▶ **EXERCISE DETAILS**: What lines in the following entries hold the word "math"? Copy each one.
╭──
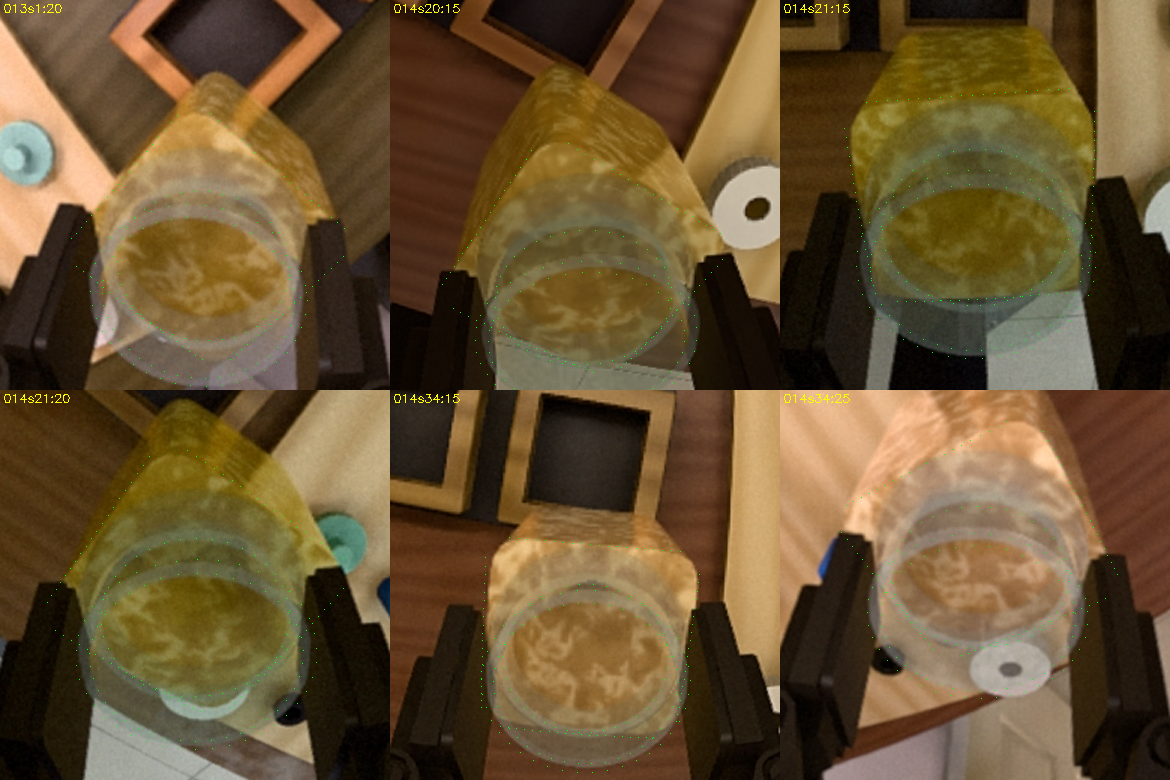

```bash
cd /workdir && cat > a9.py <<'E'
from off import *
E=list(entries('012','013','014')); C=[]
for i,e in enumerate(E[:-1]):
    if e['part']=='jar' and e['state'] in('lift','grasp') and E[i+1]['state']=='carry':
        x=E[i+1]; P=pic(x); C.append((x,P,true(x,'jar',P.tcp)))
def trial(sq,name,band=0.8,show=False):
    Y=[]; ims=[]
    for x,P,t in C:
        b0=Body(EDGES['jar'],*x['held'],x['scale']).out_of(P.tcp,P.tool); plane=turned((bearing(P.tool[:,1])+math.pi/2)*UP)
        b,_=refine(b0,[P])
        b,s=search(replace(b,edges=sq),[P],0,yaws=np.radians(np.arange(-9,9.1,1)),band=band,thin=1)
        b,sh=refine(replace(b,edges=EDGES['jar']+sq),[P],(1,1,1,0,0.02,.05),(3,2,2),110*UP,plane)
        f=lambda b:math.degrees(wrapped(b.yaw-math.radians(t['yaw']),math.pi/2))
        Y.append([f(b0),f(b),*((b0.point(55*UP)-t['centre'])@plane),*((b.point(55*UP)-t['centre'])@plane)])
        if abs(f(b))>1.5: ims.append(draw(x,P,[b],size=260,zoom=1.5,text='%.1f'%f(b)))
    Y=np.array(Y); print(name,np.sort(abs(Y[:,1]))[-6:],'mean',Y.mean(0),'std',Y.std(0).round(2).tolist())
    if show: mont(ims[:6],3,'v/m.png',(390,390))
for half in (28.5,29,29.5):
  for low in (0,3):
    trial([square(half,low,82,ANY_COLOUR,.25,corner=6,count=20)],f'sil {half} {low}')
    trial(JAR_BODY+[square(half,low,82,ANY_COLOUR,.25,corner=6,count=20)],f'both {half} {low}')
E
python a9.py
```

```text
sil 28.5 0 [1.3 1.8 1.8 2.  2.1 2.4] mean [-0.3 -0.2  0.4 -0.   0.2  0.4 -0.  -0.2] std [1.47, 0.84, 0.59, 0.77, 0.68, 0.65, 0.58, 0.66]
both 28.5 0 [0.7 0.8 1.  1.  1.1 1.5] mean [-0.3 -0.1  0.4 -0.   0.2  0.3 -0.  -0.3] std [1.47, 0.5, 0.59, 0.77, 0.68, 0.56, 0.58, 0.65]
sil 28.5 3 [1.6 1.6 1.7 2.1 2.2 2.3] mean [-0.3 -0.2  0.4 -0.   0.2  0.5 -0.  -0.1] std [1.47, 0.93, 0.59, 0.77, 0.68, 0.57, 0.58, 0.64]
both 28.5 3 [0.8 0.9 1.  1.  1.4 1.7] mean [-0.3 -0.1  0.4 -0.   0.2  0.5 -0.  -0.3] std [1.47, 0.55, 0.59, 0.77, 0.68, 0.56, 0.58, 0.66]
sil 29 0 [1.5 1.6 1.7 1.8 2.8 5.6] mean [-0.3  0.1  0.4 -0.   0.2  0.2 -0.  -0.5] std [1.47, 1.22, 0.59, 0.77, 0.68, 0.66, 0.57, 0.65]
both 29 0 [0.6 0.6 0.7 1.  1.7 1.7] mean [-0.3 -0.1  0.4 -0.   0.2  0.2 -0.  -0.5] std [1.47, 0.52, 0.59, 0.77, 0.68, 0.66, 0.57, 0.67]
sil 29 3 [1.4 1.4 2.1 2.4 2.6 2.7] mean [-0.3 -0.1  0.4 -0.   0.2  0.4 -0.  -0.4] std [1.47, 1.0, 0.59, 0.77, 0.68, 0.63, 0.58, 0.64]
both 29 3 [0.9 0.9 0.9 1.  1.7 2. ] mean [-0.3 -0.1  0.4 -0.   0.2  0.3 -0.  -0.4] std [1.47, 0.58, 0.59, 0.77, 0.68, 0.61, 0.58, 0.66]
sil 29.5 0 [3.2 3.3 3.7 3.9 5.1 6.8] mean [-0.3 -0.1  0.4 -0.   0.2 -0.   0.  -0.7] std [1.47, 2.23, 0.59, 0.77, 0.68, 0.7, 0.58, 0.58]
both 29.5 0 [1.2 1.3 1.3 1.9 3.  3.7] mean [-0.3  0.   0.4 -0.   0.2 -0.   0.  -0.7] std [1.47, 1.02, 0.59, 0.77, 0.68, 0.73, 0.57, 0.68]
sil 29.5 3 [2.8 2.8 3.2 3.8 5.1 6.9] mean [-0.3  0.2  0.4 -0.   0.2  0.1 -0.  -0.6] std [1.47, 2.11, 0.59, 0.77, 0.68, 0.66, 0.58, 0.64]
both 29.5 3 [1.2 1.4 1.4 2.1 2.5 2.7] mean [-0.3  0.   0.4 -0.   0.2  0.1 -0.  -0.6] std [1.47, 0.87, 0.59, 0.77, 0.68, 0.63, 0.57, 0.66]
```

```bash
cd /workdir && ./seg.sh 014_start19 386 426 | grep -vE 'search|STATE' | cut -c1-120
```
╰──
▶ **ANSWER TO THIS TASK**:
        b0=Body(EDGES['jar'],*x['held'],x['scale']).out_of(P.tcp,P.tool); plane=turned((bearing(P.tool[:,1])+math.pi/2)*UP)
        f=lambda b:math.degrees(wrapped(b.yaw-math.radians(t['yaw']),math.pi/2))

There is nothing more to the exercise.